Quinine became the predominant malarial medication until the 1920s, when other medications began to be developed. In the 1940s, chloroquine replaced quinine as the treatment of both uncomplicated and severe malaria until resistance supervened, first in Southeast Asia and South America in the 1950s and then globally in the 1980s.

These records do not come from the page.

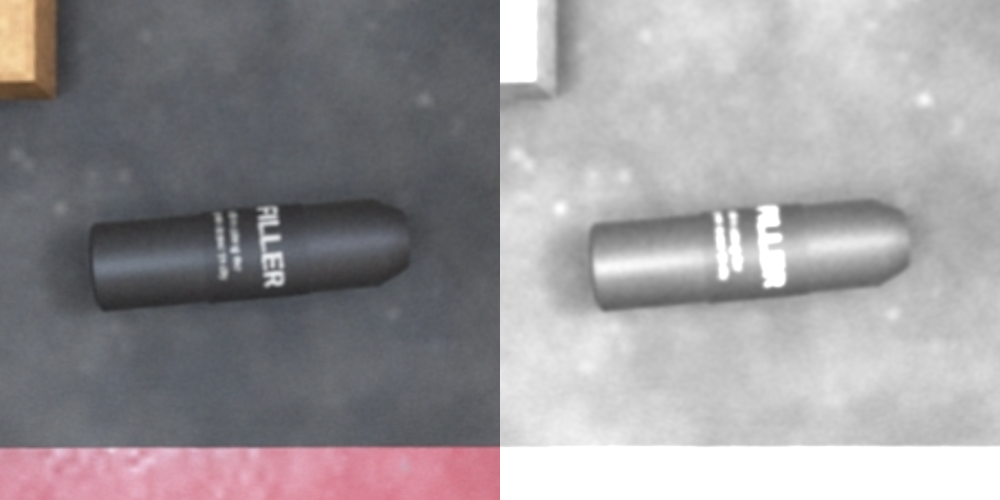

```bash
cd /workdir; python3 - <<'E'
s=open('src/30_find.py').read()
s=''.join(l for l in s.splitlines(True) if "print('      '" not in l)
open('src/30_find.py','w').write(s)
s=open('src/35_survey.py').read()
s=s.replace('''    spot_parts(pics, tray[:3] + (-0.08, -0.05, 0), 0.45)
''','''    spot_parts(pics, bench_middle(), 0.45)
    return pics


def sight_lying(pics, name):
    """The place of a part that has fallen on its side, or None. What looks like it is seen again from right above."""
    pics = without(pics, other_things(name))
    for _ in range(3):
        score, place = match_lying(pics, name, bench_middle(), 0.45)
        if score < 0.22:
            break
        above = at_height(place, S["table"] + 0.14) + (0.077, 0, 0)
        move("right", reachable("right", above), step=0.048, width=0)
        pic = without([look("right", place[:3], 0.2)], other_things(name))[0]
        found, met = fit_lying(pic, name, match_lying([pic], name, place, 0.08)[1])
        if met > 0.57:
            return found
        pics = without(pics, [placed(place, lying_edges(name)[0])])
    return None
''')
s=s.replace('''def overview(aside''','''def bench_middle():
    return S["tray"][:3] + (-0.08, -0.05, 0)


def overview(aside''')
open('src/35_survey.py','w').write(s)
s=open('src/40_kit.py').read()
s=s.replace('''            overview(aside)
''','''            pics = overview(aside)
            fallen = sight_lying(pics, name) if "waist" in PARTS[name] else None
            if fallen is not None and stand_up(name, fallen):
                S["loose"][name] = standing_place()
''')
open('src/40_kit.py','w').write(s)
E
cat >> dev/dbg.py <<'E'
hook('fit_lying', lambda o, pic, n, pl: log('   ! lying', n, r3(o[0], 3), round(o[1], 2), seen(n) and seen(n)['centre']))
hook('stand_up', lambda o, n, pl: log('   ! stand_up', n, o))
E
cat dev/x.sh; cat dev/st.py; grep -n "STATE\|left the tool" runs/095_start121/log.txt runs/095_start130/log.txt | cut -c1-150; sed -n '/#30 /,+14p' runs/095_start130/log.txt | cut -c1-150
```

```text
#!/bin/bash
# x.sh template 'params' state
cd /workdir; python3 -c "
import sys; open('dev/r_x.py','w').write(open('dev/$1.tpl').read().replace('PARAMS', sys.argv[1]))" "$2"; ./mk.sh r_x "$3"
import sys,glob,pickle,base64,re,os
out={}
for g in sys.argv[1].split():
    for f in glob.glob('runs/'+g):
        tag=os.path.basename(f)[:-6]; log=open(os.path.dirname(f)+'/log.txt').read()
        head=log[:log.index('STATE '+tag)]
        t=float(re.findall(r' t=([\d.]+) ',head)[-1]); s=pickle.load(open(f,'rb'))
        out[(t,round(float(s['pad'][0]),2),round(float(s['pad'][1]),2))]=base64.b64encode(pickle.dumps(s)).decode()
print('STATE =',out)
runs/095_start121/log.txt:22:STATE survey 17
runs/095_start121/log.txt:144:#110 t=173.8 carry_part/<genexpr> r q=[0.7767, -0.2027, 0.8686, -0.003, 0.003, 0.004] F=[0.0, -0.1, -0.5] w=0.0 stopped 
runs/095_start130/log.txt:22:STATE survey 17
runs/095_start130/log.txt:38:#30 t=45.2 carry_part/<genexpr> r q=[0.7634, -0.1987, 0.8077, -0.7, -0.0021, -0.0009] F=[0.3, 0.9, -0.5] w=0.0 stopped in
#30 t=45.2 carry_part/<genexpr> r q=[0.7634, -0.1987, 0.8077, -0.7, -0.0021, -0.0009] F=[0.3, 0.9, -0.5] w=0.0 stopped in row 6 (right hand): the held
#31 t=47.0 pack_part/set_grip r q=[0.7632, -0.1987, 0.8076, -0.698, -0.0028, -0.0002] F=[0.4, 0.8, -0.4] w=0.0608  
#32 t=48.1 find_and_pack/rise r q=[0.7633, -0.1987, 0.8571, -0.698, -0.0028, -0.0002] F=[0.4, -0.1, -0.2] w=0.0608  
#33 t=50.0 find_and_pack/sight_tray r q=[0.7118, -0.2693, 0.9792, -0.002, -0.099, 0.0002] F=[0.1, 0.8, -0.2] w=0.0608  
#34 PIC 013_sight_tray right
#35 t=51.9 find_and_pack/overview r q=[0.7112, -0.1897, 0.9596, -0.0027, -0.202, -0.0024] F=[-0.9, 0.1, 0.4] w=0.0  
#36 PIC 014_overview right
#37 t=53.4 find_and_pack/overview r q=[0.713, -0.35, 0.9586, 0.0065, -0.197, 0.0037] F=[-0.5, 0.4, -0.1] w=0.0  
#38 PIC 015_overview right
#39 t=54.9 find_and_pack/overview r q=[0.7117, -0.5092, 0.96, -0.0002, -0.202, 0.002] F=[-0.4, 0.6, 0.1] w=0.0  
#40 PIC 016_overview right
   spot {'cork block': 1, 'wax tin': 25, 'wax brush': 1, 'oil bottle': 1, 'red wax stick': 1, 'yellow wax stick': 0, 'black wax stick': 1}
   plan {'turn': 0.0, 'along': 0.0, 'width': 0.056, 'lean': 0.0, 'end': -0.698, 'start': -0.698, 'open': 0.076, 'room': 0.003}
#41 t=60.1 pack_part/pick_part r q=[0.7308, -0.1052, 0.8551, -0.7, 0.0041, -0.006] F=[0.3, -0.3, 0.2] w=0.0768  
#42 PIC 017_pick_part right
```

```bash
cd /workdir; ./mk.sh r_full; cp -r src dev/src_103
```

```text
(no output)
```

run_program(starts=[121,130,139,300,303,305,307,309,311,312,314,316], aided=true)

The medicinal value of Artemisia annua has been used by Chinese herbalists in traditional Chinese medicines for 2,000 years. In 1596, Li Shizhen recommended tea made from qinghao specifically to treat malaria symptoms in his "Compendium of Materia Medica". Artemisinins, discovered by Chinese scientistTu Youyou and colleagues in the 1970s from the plant Artemisia annua, became the recommended treatment for P. falciparum malaria, administered in combination with other antimalarials as well as in severe disease. Tu says she was influenced by a traditional Chinese herbal medicine source, The Handbook of Prescriptions for Emergency Treatments, written in 340 by Ge Hong For her work on malaria, Tu Youyou received the 2015 Nobel Prize in Physiology or Medicine

Plasmodium vivax was used between 1917 and the 1940s for malariotherapy—deliberate injection of malaria parasites to induce fever to combat certain diseases such as tertiary syphilis. In 1927, the inventor of this technique, Julius Wagner-Jauregg, received the Nobel Prize in Physiology or Medicine for his discoveries. The technique was dangerous, killing about 15% of patients, so it is no longer in use.

Vaccine

Immunity (or, more accurately, tolerance) to P. falciparum malaria does occur naturally, but only in response to years of repeated infection. An individual can be protected from a P. falciparum infection if they receive about a thousand bites from mosquitoes that carry a version of the parasite rendered non-infective by a dose of X-rayirradiation. An effective vaccine is not yet available for malaria, although several are under development. The highly polymorphic nature of many P. falciparum proteins results in significant challenges to vaccine design. Vaccine candidates that target antigens on gametes, zygotes, or ookinetes in the mosquito midgut aim to block the transmission of malaria. These transmission-blocking vaccines induce antibodies in the human blood; when a mosquito takes a blood meal from a protected individual, these antibodies prevent the parasite from completing its development in the mosquito. Other vaccine candidates, targeting the blood-stage of the parasite's life cycle, have been inadequate on their own. For example, SPf66 was tested extensively in areas where the disease is common in the 1990s, but trials showed it to be insufficiently effective.Several potential vaccines targeting the pre-erythrocytic stage of the parasite's life cycle are being developed, with RTS,S as a leading candidate; it is expected to be licensed in 2015. A US biotech company, Sanaria, is developing a pre-erythrocytic attenuated vaccine called PfSPZ that uses whole sporozoites to induce an immune response. In 2006, the Malaria Vaccine Advisory Committee to the WHO outlined a "Malaria Vaccine Technology Roadmap" that has as one of its landmark objectives to "develop and license a first-generation malaria vaccine that has a protective efficacy of more than 50% against severe disease and death and lasts longer than one year" by 2015.